Page 86 of The Lucky List

Page List

Font Size:

“Do we need to start calling you Lucky instead of Lucy then?” Raven asks.

“No, Lucy is fine.”

Raven nods. “So, what are you going to do about Mike?”

Summer claps her hands as if she’s had the biggest revelation. “You know what you should do?”

We all stare at her in anticipation.

“You should propose!”

“I can’t believe I’m saying this, but I agree,” Raven adds, and we all gawk at her. “Mike is the Irish one, right?”

“How did you?—”

“Ned.”

“Sounds about right,” Bella says.

Raven continues, “Tomorrow is St. Patrick’s Day, and according to an old Irish legend, St. Brigid was annoyed that women had to wait on men to propose. So, she complained to St. Patrick, and he agreed to let women propose too, but they could only do it on Leap Day. Small victories, I guess, but we’re still getting fucked by the patriarchy.”

“There’s no Leap Day this year,” Summer says, sounding defeated.

“Who says she has to wait till Leap Day? If St. Patrick allowed it, she could do it on his day,” Bella declares.

“I’d have to get a ring,” I mutter, mind racing. Am I really considering this? “And there’s something else I’m waiting on that I’m supposed to get tomorrow.”

“A delivery?”

“Sort of. It could be nothing, but it’s something I wanted to look into.”

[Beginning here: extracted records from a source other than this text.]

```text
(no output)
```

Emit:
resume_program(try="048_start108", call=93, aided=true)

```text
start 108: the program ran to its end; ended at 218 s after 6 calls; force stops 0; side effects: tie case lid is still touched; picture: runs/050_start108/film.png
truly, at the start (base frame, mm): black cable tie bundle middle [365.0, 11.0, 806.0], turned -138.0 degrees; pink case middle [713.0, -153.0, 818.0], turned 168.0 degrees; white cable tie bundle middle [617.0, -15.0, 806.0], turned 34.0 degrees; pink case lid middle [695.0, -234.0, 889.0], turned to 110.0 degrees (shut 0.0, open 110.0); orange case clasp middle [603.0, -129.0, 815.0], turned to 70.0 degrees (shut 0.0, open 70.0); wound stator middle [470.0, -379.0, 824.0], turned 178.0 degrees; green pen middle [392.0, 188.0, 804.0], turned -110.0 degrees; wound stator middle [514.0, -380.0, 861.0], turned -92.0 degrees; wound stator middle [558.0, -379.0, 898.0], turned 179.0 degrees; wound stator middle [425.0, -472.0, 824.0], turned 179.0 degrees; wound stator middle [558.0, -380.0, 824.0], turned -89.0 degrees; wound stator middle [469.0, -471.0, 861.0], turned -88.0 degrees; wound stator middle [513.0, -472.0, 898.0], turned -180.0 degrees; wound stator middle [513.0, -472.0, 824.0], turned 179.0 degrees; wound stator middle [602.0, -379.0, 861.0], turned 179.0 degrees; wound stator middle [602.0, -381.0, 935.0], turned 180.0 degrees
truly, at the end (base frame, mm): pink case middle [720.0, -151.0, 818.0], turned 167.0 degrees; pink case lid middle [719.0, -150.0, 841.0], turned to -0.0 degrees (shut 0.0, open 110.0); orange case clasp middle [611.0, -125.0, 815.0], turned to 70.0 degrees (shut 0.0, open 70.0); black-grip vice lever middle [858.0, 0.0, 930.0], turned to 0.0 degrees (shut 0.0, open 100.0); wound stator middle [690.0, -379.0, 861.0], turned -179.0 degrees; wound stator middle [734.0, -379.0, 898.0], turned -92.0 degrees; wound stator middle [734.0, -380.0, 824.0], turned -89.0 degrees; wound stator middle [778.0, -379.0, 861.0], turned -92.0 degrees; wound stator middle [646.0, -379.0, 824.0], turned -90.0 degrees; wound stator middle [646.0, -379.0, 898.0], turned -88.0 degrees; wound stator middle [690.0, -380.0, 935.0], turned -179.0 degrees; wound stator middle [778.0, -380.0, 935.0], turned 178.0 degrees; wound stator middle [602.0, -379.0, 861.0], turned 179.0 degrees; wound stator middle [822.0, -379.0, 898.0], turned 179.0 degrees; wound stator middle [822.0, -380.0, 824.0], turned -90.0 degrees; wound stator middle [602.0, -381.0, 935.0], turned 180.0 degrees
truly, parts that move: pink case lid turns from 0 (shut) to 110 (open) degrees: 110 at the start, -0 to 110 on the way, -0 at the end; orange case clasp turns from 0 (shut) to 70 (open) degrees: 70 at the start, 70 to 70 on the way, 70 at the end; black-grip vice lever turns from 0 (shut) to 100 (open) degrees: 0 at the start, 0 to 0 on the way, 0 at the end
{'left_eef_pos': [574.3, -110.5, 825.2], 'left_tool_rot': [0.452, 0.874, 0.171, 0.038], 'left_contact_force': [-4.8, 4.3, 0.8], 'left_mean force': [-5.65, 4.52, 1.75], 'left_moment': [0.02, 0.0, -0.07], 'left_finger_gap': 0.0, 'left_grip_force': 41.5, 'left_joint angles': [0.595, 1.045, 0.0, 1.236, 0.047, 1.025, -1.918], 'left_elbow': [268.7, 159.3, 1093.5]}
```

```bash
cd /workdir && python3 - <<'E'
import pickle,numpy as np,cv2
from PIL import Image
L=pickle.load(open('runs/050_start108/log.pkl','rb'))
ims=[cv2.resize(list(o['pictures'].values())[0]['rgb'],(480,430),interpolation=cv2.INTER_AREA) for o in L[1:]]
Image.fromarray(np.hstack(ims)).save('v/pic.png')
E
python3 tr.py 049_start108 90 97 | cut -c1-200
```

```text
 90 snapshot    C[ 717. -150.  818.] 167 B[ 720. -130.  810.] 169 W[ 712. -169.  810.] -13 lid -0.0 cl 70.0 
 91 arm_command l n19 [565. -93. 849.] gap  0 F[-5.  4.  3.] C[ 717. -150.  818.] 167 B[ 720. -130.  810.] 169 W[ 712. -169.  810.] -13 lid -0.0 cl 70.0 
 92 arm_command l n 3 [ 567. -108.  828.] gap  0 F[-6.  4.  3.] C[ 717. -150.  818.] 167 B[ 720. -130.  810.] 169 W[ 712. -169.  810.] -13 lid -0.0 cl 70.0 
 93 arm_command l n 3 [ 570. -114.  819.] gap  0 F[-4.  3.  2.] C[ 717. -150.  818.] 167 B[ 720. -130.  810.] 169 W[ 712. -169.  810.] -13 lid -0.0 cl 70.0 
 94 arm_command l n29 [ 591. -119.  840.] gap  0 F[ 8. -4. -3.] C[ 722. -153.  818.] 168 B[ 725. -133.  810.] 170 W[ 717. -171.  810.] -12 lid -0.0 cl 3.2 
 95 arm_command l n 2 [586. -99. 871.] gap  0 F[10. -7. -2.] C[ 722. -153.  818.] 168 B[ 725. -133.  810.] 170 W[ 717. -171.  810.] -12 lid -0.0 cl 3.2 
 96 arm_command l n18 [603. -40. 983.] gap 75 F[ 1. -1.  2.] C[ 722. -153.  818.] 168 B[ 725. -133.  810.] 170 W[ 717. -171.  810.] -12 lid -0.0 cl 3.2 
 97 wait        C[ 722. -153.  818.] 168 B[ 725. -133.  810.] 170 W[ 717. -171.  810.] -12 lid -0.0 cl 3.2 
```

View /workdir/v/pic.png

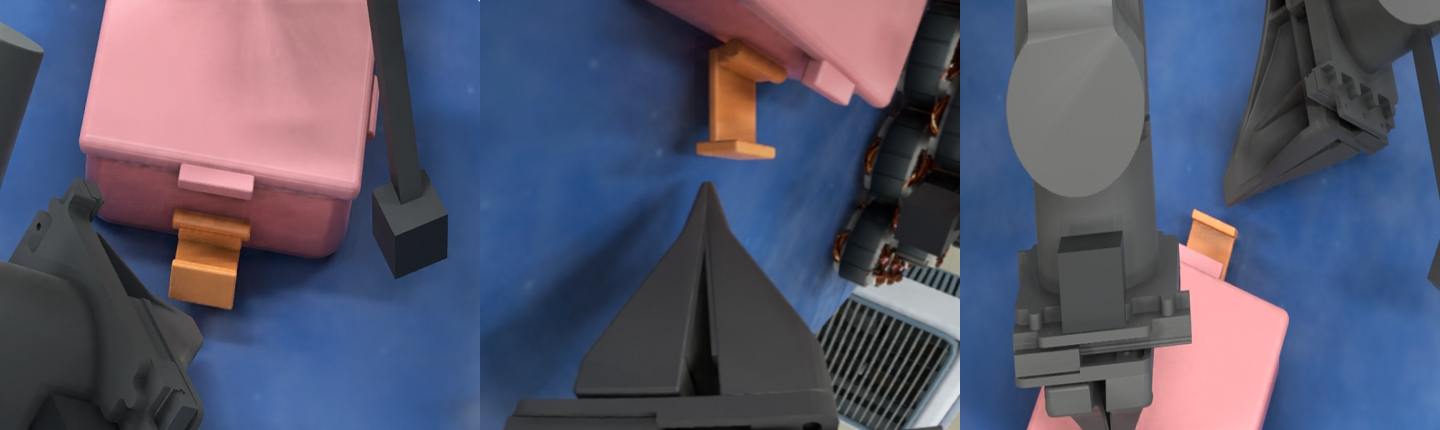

“It better not be a house listing with another realtor. If you propose and Mike moves in, you better use me to sell your house or his.”

“Of course.” I nod at Summer.

“I’ll watch your class tomorrow. Go do what you need to do, just make sure you’re back in time for the assembly,” Bella says.

Fuck you, Lady Luck. I’m off to make my own luck and get the man of my dreams.

CHAPTER 25

MIKE

Iwake up to the sun beating down on me. Stretching like a cat, I bask in the warmth of it and wiggle against the sheets.

Am I naked? I peek under the covers. Definitely naked. Why am I naked?

What time is it?

Why is it so bright in here? It’s never this bright in the morning. Only in the afternoon.

Any rest I felt vanishes when I bolt up in bed and reach for my phone. Shite. I never plugged it in. I tear out of the bed and run into the living room, dick flopping with the motion as I check the time on the oven. Fuck, it’s nearly one. The St. Paddy’s Day program is at two.

And my car is still parked on the mountain.

Feckin’ hell.

I plug in my cell and throw on some clothes. Once I’m dressed, I fidget as I sit on the bed, anxiously glaring at the phone as if doing so would charge it faster. I’m aware of every sound in the apartment building as I sit there helpless with no way to contact the outside world. No home phone. Nocomputer. Just this stupid useless feckin’ brick charging at a snail’s pace.